Earlier, during Agriculture Questions, the talk had been not of Brussels horse-trading but of horse-eating. Tory Harry Greenway, a council member of the British Horse Society, demanded a promise from the well-insulated food minister, Nicholas Soames, that he would never eat horse. 'In this country we have no tradition of eating horses,' said the equestrian member for Ealing North. 'Our history, our culture and our fame was built on the backs of horses.'
Mr Soames, noted trencherman though he is, readily obliged. 'I have never, and I will never, eat a horse. To eat horse is something that is entirely alien to the people of Britain. We do not eat horses, but in the excellent single market to which we belong, we have to acknowledge that some of our friends have strange habits.'
The Government's friends in the Lords have developed a habit of joining with the opposition and inflicting defeats on the Police and Magistrates' Courts Bill. Only a shadow of its former self, the Bill completed its passage last night, but not before peers had knifed it again.

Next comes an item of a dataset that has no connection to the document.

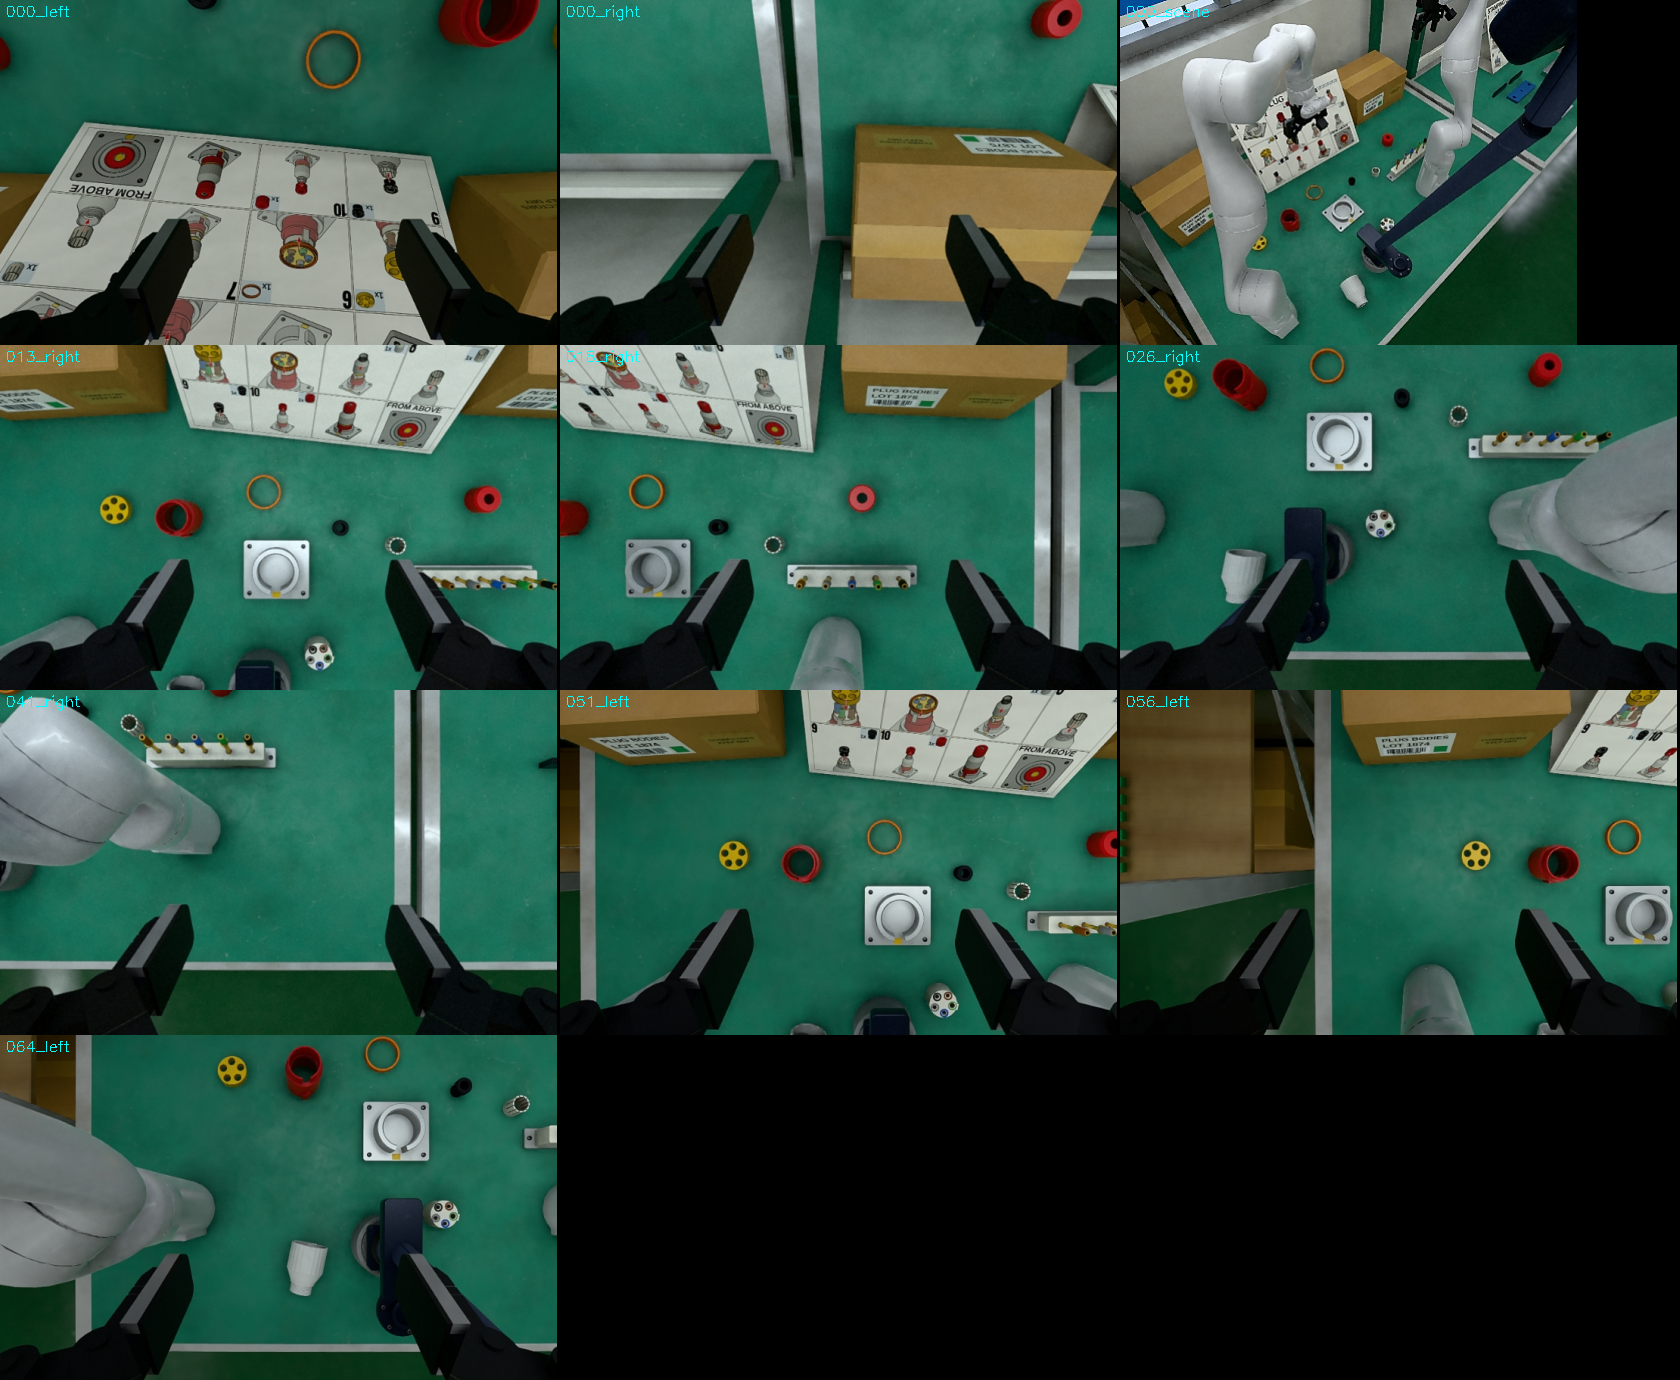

The Bill provided for the abolition of the ranks of superintendent and chief inspector, but by 133 votes to 107 during the Third Reading debate, a cross-party amendment was carried to allow only one of the two ranks to be scrapped.
Pressure from senior figures such as Lord Whitelaw and Lord Taylor, the Lord Chief Justice, has already forced a string of retreats from, among others, plans for Home Office-controlled police authorities and performance- related pay for justices' clerks.
In an item in this column yesterday on armed forces acting for the United Nations, support for the Gurkhas as peacekeepers should have been attributed to Lord Holme of Cheltenham. It was he, not Lord Callaghan of Cardiff, who said that instead of being subjected to 'death by a thousand cuts' the Brigade of Gurkhas should be used to keep the international peace.